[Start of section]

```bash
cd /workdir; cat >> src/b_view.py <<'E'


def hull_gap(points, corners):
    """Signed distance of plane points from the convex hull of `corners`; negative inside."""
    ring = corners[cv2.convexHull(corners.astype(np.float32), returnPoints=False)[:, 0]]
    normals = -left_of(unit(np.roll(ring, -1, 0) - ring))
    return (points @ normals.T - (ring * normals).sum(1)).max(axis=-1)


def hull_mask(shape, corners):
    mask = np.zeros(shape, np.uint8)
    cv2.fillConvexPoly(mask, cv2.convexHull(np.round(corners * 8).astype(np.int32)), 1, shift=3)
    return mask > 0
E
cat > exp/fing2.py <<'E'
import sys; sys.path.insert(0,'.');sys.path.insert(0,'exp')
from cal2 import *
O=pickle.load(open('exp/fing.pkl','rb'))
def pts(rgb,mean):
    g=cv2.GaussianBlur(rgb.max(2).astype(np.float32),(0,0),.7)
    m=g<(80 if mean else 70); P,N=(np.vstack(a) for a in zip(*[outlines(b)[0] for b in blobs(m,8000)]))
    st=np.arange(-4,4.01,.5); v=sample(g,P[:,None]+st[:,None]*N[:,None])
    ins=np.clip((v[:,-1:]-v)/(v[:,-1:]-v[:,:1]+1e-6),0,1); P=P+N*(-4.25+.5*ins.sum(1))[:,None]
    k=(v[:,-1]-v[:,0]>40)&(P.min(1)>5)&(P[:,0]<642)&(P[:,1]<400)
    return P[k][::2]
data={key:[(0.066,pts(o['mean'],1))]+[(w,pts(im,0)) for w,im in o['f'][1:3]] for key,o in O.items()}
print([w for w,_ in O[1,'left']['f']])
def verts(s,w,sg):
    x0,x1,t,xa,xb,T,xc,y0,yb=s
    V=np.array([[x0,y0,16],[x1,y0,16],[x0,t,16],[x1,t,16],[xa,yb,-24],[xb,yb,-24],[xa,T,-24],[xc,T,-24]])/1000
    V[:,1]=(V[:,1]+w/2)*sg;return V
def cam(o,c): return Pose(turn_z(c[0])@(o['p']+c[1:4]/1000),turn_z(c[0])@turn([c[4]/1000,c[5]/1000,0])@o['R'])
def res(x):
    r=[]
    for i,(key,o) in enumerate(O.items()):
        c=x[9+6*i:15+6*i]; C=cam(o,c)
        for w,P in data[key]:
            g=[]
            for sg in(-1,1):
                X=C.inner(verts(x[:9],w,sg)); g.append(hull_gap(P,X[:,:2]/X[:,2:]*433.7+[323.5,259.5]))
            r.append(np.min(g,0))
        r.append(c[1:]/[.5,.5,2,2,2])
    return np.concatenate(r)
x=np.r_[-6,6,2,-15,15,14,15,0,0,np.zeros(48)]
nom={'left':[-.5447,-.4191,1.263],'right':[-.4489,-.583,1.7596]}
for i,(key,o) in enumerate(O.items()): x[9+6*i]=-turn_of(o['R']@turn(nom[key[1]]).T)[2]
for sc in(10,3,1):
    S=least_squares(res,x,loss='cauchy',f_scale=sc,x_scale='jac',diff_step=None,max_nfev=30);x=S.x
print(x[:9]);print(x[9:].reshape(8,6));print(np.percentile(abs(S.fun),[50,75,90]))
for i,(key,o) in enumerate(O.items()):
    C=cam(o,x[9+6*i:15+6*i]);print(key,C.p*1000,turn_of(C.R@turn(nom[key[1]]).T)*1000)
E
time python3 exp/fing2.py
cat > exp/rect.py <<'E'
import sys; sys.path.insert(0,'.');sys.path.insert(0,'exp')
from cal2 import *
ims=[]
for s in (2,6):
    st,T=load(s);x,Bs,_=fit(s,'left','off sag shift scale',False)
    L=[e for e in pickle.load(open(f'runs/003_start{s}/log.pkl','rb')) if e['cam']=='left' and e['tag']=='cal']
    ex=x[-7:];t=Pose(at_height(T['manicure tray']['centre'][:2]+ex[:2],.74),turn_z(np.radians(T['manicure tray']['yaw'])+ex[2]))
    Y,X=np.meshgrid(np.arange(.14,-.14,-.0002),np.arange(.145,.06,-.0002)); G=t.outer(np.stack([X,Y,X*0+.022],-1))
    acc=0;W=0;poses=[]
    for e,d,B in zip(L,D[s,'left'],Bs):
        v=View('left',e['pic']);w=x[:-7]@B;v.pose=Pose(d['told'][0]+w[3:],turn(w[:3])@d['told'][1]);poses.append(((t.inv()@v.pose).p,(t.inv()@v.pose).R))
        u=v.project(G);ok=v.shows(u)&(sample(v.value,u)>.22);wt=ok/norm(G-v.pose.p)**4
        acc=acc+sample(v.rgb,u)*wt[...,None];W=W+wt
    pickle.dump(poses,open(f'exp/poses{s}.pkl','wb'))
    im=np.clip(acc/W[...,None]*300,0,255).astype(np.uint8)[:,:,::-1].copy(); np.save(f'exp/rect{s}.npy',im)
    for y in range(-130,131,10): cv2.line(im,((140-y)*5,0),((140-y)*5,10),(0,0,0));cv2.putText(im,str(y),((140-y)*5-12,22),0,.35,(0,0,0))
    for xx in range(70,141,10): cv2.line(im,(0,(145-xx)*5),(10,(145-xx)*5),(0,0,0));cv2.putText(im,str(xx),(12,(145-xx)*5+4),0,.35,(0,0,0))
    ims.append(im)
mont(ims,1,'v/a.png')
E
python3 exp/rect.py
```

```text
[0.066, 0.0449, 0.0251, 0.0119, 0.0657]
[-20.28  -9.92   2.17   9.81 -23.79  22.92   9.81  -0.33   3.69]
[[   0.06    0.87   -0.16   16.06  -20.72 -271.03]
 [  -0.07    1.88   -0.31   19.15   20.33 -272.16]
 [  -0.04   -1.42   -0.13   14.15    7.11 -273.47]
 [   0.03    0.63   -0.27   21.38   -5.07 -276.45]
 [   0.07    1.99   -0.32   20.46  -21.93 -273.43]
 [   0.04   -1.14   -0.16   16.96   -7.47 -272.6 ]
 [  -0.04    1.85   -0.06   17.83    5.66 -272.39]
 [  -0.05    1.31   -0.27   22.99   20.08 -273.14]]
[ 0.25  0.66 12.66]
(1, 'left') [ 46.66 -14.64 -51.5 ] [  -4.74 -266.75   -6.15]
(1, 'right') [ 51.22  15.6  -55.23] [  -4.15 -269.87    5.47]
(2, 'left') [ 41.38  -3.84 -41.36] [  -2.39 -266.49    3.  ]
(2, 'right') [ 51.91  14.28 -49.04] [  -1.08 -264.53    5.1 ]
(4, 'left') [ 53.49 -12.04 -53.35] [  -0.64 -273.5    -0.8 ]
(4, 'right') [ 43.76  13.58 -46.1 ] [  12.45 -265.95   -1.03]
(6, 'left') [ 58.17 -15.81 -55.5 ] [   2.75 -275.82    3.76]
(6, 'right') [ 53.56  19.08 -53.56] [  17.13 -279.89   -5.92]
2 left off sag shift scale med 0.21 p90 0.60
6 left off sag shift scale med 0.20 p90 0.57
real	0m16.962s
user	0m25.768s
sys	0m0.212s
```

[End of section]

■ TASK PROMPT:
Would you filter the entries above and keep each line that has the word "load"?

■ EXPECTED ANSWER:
O=pickle.load(open('exp/fing.pkl','rb'))
    st,T=load(s);x,Bs,_=fit(s,'left','off sag shift scale',False)
    L=[e for e in pickle.load(open(f'runs/003_start{s}/log.pkl','rb')) if e['cam']=='left' and e['tag']=='cal']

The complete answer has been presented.